With 450 government contracts Carillion covered a huge range of activities, delivering 32,000 school meals a day to running the building of spy centre GCHQ and also being the biggest manager of military bases.

However, cost overruns on a number of contracts in the UK and Middle East saw its debts balloon to around £900 million this year while its pension scheme deficit rose to £580 million.

It issued two profits warnings in 2017 with its market value plunging from £2 billion to £61 million, prompting the Opposition to demand why the government had continued to award it contracts, including involvement in the first stage of the High-Speed (HS2) rail link from London to Birmingham.

It made its first warning on 10 July, a week before it was awarded a £1.4 billion contract on HS2 and a £158 million deal from the Defence Infrastructure Organisation.

A second profits alert on 29 September was followed just over a month later with a transport contract to electrify the London to Corby railway line.

The Financial Conduct Authority had earlier announced plans to investigate the company's stock exchange statements between December 2016 and its first profits warning when it wrote off £845 million from the value of three building projects and its Middle Eastern business.

Labour’s shadow secretary of state for business Rebecca Long-Bailey told the BBC: 'Why did the government not act when profit warnings were issued?
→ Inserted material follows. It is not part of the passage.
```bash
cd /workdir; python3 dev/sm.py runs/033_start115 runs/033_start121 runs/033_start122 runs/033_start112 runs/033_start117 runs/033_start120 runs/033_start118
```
Why did they wait until the eleventh hour to step in?’

Government sources have denied it was a mistake to award the contracts to Carillion, saying to have done otherwise would have worsened its problems. 'If we had issued an edict saying they could no longer win any government contracts, that would have made them go belly up. The only option was to carry on as normal,' one aide told the Financial Times.

According to the paper, documents filed at Companies House show that as Carillion's financial situation worsened last year, it took out a £40 million loan secured on its assets with Glas Trust Corporation, a private, London-based lender.

Long-Bailey said Labour wanted the government to take on all the Carillion contracts. 'What we don’t want to see happen is the government to take on those contracts which are making a loss, while those contracts that are profitable are simply sold onto another company. That’s not good enough,’ she said.

On the stock market, the demise of Carillion caused other construction groups to fall, while infrastructure funds that employed the firm as a facilities manager on private finance initiative contracts to maintain schools, hospitals and army barracks, rushed to find replacements. 

Around 28,000 of Carillon’s UK pension schemes will be transferred to the Pension Protection Fund. This will safeguard the pensions of those who are retired but means those who are still working will receive 90% of the pension they would have expected up to a cap.

Tom McPhail of Hargreaves Lansdown said although Carillion’s pension deficit was big, the PPF had a surplus of over £6 billion and was strong enough to cope.